Both Sophia and Ellen Beale attended Queen's College, London and took lessons at a private art school run by the artist Matthew Leigh. They spent considerable periods in the National Gallery and the British Museum copying Old Masters and antiquities. From 1860 to 1867 the two sisters had a studio in Covent Garden on Long Acre.

In 1869, and again in 1872, Beale travelled to Paris where she studied at Charles Joshua Chaplin's studio and also worked as a supervisor at another studio. When she returned to London, Beale used the money she had earned to open an art school on Albany Street near Regent's Park.

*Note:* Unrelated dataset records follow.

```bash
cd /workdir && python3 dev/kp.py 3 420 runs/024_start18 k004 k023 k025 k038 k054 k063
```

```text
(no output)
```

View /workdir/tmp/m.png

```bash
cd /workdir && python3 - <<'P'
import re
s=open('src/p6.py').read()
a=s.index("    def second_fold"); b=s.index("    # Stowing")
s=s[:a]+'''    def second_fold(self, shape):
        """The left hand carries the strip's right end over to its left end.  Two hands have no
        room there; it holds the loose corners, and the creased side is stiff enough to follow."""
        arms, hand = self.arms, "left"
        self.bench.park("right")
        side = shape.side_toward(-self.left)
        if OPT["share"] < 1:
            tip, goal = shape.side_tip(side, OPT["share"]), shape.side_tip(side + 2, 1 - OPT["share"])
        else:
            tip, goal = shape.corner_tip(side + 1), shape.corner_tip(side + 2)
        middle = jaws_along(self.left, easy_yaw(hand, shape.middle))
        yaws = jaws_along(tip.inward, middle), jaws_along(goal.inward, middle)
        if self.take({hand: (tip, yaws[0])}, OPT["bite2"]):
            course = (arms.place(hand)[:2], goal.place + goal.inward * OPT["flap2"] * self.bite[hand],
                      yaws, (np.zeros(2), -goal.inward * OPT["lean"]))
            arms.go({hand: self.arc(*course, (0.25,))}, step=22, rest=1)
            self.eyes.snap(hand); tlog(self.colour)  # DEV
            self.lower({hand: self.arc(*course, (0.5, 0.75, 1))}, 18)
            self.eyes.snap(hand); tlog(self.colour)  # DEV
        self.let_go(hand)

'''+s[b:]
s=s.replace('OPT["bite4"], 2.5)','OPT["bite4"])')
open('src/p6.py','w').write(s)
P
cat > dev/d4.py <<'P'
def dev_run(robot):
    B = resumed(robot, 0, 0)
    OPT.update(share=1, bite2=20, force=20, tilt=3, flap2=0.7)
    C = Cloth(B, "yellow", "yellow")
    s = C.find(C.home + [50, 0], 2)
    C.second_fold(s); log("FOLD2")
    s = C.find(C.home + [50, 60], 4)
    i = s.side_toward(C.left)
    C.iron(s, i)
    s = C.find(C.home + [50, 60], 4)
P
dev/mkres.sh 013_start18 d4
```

The techniques she had learned in Paris were in considerable demand at the time.

In 1889 she was among the 2,000 signatories to a declaration supporting women's suffrage and she also advocated for the Royal Academy and the universities to allow greater access to women.

Although during her career the major exhibition space open to Beale was the Sussex Street gallery of the Society of British Artists where she showed some thirty works, she also had eight works accepted by the Royal Academy between 1863 and 1887. Between 1868 and 1882 she exhibited at the Royal Hibernian Academy and with the Society of Women Artists from 1860 to 1881. In 1908 Beale published her autobiography, Recollections of a Spinster Aunt.

==Published works==
Published works by Beale include,
- The Louvre, a complete and concise handbook to all the collections of the museum, being an abridgement of the French official catalogues, 1883.
- The Amateur's Guide to Architecture, 1887.
- The Churches of Paris from Clovis to Charles X, 1893.
- Recollections of a Spinster Aunt, 1908.